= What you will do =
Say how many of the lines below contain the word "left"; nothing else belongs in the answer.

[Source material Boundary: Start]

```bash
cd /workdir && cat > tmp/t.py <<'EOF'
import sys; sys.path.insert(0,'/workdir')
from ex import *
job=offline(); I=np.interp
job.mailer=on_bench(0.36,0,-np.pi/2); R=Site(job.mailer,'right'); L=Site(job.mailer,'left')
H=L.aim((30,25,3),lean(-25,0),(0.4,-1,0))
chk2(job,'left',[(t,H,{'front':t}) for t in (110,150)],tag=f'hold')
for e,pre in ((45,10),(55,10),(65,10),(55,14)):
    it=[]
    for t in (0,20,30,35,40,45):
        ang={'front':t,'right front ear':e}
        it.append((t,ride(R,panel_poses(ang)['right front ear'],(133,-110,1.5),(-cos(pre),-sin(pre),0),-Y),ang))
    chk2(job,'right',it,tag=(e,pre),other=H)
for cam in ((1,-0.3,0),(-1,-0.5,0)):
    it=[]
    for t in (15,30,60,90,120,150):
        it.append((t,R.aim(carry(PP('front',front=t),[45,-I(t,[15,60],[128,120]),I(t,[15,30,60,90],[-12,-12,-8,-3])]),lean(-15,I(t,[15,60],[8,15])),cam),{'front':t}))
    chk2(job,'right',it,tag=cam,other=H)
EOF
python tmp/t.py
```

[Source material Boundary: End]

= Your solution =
2